TRIBUNAL DE JUSTIÇA DO ESTADO DO PIAUÍ
ÓRGÃO JULGADOR : 4ª Câmara Especializada Cível
APELAÇÃO CÍVEL (198) No 0800812-14.2019.8.18.0051
APELANTE: ANTONIO DAVID DE ANDRADE
Advogado(s) do reclamante: JOSE KENEY PAES DE ARRUDA FILHO
APELADO: BANCO OLE BONSUCESSO CONSIGNADO S.A., BANCO SANTANDER (BRASIL) S.A.

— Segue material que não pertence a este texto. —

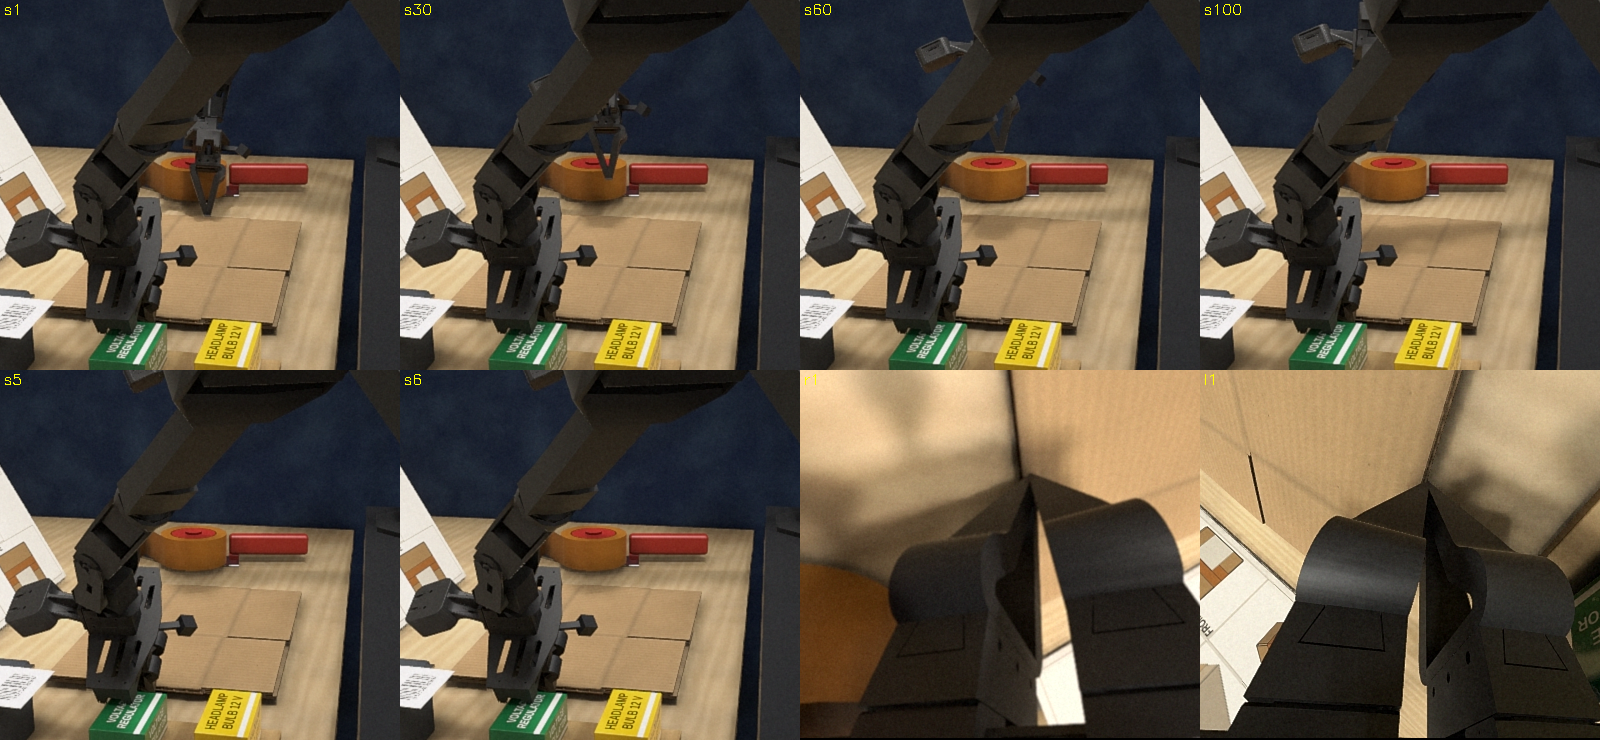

REPRESENTANTE: BANCO OLE BONSUCESSO CONSIGNADO S.A., BANCO SANTANDER (BRASIL) S.A.
Advogado(s) do reclamado: CARLOS FERNANDO DE SIQUEIRA CASTRO
RELATOR(A): Desembargador RAIMUNDO NONATO DA COSTA ALENCAR
EMENTA
PROCESSUAL CIVIL – APELAÇÃO – AÇÃO DECLARATÓRIA – NEGÓCIOS BANCÁRIOS – PRESCRIÇÃO QUINQUENAL – ART. 27 DO CDC – OBRIGAÇÃO DE TRATO SUCESSIVO – TERMO INICIAL DO ÚLTIMO DESCONTO – RECURSO IMPROVIDO.
1. As relações de consumo e de prestação de serviços, inclusive de natureza bancária, são regidas pelo Código de Defesa do Consumidor, aplicando-se a elas, quando e se for o caso, o prazo prescricional quinquenal previsto no seu art. 27. Precedentes.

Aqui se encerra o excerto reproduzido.